Token spend is the visible line item. It is rarely the largest cost. The hidden costs are latency risk, reliability dependency, and evaluation debt — and these compound in ways that token pricing does not.

Token cost is only the starting point

Teams model LLM cost as input tokens plus output tokens times the per-token rate. This is accurate as far as it goes. The problem is that it accounts for the cheapest part of the total cost of operating a production LLM system.
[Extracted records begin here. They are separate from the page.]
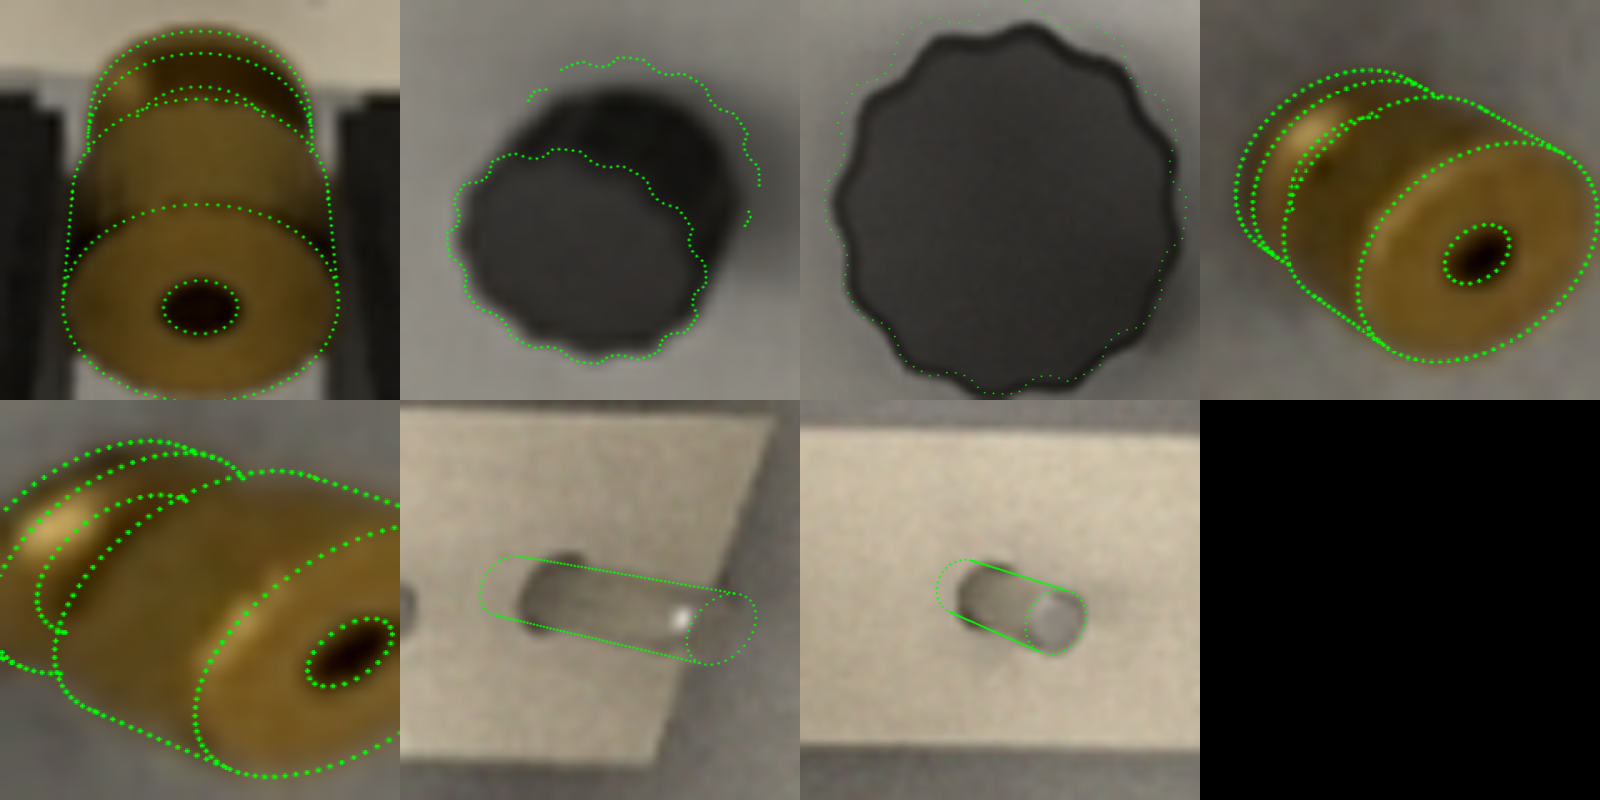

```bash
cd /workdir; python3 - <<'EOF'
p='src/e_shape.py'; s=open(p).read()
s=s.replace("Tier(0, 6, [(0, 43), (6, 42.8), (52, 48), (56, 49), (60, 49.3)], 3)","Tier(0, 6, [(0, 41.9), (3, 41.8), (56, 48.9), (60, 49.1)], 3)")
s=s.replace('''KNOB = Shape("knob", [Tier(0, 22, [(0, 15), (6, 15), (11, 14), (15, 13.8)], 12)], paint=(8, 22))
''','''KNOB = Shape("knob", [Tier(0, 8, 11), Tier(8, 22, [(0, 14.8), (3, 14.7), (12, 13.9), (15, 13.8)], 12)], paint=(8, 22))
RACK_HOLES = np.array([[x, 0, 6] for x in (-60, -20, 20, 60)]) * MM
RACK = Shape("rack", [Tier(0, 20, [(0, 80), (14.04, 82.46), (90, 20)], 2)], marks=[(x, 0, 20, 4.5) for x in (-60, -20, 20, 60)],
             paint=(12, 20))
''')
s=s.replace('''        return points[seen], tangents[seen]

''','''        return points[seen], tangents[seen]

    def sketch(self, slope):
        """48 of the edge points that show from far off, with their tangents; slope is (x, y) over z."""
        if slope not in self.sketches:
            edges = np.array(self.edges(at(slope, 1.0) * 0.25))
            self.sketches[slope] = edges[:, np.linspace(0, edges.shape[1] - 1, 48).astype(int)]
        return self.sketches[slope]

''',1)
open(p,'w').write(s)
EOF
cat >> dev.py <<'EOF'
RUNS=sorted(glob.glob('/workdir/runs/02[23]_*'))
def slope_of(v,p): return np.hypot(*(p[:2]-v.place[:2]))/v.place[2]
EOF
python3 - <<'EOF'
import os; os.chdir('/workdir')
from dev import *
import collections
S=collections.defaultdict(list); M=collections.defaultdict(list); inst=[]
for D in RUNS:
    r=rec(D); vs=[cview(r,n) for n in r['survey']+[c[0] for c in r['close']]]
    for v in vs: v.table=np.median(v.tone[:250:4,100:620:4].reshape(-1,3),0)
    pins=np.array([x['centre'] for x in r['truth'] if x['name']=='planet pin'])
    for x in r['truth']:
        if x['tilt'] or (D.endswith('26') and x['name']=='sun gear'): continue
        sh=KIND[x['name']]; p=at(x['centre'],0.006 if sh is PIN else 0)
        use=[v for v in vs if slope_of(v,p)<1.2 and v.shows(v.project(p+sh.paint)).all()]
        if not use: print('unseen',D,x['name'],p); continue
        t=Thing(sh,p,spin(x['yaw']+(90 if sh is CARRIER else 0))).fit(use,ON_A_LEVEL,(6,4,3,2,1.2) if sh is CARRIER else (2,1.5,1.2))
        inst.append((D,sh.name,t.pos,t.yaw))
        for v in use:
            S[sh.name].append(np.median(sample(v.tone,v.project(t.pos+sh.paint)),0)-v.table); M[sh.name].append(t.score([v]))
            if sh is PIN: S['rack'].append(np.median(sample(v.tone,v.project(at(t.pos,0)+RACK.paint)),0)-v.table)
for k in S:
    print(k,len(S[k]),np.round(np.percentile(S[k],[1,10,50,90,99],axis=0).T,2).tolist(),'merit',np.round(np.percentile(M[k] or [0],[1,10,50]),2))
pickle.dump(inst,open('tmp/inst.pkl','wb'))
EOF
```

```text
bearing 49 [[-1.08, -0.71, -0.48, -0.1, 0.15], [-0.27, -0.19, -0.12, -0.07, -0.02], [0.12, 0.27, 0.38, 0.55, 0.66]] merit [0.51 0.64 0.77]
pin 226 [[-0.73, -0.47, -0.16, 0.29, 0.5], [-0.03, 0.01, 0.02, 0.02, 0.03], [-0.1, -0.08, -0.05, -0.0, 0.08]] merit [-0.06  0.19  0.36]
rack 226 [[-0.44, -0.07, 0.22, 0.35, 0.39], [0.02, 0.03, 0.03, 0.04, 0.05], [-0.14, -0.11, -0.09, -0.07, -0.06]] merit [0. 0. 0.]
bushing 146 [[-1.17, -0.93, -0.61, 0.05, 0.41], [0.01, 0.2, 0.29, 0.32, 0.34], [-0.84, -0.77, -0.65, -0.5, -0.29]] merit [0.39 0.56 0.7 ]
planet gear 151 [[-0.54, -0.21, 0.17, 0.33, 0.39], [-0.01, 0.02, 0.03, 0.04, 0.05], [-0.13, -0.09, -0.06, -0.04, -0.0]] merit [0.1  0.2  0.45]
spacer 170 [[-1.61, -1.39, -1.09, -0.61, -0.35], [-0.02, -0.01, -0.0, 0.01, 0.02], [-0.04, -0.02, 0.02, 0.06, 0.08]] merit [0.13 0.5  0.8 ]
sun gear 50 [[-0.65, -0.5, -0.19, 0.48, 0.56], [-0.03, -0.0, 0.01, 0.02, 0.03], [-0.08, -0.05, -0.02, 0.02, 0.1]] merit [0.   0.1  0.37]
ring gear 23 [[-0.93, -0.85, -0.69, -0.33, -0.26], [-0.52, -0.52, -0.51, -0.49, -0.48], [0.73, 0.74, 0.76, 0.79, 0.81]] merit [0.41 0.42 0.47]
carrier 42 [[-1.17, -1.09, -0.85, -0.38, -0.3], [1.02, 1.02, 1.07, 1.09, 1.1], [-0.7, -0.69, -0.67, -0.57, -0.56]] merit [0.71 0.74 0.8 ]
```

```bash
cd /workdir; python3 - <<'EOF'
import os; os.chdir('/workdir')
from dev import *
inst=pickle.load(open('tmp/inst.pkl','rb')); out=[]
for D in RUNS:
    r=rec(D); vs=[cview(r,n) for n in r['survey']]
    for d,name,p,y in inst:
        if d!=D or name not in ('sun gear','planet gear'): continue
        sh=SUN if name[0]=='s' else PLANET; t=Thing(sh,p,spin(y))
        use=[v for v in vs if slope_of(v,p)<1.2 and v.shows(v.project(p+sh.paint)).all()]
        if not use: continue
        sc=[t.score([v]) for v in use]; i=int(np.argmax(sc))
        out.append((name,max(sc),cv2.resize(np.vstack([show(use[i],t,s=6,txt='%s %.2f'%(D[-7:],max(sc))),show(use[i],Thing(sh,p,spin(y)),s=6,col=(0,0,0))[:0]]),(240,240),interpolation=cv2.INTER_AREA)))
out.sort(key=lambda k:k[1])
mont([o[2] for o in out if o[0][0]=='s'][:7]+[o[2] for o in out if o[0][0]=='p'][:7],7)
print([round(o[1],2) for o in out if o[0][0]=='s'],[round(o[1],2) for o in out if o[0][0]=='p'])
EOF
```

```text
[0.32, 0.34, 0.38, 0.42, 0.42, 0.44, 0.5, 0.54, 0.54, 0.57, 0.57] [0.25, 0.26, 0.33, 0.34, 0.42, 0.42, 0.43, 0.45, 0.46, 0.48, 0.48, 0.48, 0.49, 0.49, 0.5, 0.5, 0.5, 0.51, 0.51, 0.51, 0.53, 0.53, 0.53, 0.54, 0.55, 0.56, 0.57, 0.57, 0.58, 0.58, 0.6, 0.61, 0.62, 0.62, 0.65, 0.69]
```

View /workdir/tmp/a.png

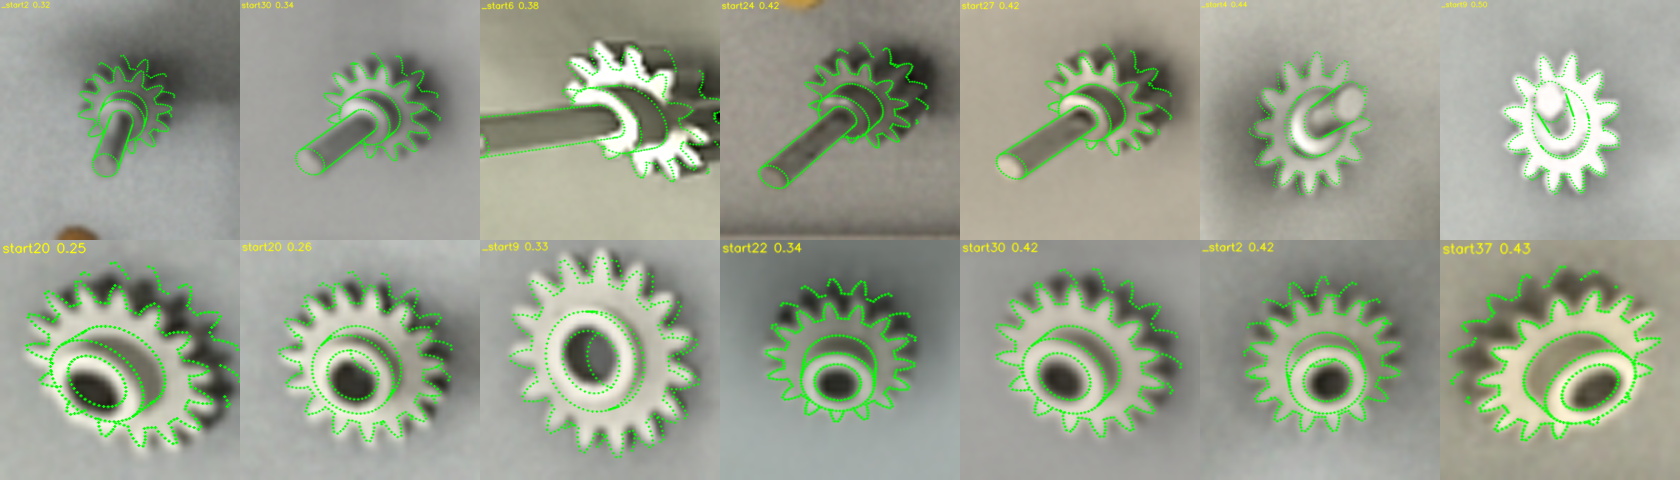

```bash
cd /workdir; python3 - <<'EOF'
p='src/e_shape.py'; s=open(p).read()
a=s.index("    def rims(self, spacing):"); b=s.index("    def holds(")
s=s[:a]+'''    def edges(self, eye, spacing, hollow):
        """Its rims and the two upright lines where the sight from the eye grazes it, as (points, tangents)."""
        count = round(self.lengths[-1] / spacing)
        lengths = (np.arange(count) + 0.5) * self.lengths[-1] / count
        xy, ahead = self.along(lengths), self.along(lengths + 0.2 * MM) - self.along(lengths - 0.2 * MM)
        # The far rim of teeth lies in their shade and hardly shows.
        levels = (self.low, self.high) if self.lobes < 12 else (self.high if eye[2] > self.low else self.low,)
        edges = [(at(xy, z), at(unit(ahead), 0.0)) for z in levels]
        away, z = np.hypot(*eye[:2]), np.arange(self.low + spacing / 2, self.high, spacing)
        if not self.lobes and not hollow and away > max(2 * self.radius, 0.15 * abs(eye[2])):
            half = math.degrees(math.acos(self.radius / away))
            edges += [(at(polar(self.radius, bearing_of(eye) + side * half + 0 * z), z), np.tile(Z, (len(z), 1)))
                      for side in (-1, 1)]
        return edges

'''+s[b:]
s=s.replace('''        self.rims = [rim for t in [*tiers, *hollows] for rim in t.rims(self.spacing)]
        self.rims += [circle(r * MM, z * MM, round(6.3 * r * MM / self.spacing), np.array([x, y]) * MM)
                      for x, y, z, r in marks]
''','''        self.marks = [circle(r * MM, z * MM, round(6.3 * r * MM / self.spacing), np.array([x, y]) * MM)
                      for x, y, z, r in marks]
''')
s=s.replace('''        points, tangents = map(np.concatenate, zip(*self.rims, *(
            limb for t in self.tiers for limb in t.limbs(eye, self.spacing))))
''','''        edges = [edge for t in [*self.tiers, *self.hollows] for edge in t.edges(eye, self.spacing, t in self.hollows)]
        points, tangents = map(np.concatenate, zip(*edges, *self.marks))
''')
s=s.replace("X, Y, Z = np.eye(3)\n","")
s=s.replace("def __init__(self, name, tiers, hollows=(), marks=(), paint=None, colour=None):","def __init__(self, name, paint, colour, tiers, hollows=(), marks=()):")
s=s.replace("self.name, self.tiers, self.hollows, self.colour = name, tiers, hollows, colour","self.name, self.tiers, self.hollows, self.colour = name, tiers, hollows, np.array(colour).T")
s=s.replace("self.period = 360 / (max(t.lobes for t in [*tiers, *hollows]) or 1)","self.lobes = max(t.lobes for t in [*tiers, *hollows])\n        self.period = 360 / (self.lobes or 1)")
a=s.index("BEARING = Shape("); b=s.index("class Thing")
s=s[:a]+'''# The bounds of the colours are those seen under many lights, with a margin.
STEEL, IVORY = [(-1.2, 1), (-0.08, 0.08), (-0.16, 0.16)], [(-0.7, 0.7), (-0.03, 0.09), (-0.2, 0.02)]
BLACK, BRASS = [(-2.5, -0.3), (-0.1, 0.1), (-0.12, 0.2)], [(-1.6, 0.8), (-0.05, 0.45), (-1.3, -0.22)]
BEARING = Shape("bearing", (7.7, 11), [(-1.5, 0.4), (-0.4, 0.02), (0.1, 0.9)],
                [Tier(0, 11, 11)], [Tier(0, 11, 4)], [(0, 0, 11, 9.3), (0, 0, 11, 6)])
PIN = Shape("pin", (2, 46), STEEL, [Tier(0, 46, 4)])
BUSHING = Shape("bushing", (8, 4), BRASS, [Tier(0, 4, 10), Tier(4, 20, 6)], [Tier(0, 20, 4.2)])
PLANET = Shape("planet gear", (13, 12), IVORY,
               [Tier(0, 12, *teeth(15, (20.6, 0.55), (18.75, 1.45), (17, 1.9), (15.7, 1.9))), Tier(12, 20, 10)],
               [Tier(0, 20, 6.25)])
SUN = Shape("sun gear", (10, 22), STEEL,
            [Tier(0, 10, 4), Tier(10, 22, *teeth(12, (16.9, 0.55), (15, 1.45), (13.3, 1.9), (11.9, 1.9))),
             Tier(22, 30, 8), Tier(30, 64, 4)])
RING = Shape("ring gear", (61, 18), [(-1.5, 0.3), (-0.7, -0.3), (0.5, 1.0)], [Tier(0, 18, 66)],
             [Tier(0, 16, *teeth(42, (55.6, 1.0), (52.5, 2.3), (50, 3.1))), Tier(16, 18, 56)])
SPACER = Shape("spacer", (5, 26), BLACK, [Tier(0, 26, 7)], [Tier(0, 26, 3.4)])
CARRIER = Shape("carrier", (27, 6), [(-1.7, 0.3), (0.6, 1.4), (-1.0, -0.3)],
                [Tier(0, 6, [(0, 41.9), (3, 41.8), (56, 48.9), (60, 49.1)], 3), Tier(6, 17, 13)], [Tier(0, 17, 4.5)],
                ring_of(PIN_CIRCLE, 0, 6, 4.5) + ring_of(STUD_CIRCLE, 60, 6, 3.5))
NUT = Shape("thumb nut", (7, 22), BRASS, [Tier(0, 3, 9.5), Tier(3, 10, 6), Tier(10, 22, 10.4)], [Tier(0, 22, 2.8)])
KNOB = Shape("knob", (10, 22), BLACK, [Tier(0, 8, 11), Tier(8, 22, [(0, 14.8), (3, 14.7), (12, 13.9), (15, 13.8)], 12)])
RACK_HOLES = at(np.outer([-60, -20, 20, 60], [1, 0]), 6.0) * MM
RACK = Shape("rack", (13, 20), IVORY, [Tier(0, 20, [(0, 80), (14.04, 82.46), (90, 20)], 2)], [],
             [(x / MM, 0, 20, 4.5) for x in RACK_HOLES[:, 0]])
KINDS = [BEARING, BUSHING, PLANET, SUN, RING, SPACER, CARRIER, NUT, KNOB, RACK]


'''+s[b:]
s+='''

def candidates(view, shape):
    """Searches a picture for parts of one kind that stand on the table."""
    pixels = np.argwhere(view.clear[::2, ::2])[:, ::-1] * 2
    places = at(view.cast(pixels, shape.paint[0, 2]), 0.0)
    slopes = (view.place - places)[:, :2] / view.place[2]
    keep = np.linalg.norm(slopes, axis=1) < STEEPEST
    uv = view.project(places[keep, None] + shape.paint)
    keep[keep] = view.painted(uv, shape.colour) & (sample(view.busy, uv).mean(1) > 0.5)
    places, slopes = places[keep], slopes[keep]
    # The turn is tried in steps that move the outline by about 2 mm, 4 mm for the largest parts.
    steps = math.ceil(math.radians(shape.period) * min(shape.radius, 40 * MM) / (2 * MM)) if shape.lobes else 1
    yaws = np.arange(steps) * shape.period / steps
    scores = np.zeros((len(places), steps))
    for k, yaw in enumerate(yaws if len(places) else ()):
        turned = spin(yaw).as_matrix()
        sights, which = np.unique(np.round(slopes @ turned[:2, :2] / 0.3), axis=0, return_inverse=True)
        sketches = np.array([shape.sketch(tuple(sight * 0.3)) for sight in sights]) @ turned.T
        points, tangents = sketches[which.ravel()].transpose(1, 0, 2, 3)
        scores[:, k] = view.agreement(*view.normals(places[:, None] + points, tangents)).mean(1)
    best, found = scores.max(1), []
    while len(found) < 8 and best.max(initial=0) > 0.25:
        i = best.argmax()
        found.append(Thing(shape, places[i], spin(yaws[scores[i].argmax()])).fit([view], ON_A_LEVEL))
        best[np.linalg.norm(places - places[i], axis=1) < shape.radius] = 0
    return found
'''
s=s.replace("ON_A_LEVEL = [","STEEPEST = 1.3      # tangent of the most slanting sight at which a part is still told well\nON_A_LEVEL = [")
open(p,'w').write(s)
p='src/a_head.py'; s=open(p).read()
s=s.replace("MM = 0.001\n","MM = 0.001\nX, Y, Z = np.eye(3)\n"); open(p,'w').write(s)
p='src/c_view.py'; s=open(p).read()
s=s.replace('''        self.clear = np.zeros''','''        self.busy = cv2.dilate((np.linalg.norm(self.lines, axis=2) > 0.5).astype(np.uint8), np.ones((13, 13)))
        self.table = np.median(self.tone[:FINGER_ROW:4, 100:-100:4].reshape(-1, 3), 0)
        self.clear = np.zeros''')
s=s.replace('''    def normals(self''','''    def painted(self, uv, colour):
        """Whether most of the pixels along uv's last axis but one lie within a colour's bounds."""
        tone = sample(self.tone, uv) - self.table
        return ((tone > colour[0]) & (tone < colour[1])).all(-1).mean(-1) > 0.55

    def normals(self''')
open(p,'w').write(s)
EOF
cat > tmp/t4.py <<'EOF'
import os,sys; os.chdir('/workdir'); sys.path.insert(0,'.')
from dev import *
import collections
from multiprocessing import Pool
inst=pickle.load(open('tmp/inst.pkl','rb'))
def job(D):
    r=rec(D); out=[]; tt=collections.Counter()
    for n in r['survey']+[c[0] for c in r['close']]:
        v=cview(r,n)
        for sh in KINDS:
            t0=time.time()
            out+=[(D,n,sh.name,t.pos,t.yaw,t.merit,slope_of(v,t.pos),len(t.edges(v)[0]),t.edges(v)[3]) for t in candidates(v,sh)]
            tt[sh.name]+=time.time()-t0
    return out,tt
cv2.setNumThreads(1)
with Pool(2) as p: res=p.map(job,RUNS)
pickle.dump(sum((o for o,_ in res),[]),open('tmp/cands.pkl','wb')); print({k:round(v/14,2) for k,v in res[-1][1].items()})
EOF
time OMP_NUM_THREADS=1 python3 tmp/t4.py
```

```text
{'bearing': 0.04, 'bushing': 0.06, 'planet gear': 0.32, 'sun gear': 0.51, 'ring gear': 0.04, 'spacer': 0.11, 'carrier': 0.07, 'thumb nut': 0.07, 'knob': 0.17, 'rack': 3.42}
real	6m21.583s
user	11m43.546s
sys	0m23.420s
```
Consider what is missing from that calculation:

  • Retry spend. Every API timeout, rate limit error, or malformed output that triggers a retry doubles the cost of that request. In high-throughput systems, retry rates of 5–15% are common and expected. The token cost model does not include this.
  • Prompt engineering overhead. Each iteration of a prompt that changes output quality requires re-running your evaluation set. At meaningful scale, evaluation runs are not free — either in API spend, in engineer time, or both.
  • Latency cost. A response time of 3–8 seconds is normal for frontier model APIs. For user-facing features, this is often unacceptable. The engineering investment required to make this acceptable — streaming, caching, speculative prefilling, model tiering — is significant and recurring.
  • Model deprecation risk. API providers deprecate model versions. When a model version you depend on is deprecated, you must re-evaluate your prompts against the replacement model. The cost of a model migration is not trivial and is not included in any per-token pricing calculation.

The evaluation debt problem

Every production LLM system accrues evaluation debt. The system starts with an evaluation set. The model changes. The prompt changes. The input distribution drifts. Each of these events requires updating the evaluation set — and teams consistently underinvest in this work because it does not ship features.

Evaluation debt manifests as degraded performance that no one notices until it causes an incident. The system has been getting slightly worse for months. The evaluation set has not kept up with production inputs. When the failure becomes visible, the cost to diagnose and remediate is far larger than the cost of maintaining the evaluation harness would have been.

The practical implication for cost modelling

When modelling the cost of an LLM integration, token spend is the floor. Multiply it by 1.5 to 2x to account for retries and evaluation runs. Add a maintenance budget for evaluation set upkeep of at least 10–20% of initial build cost per quarter. Budget for at least one model migration per year.

The teams that are surprised by LLM operating costs are the ones who modelled only the token line item. The teams that are not surprised built the full cost model before they started.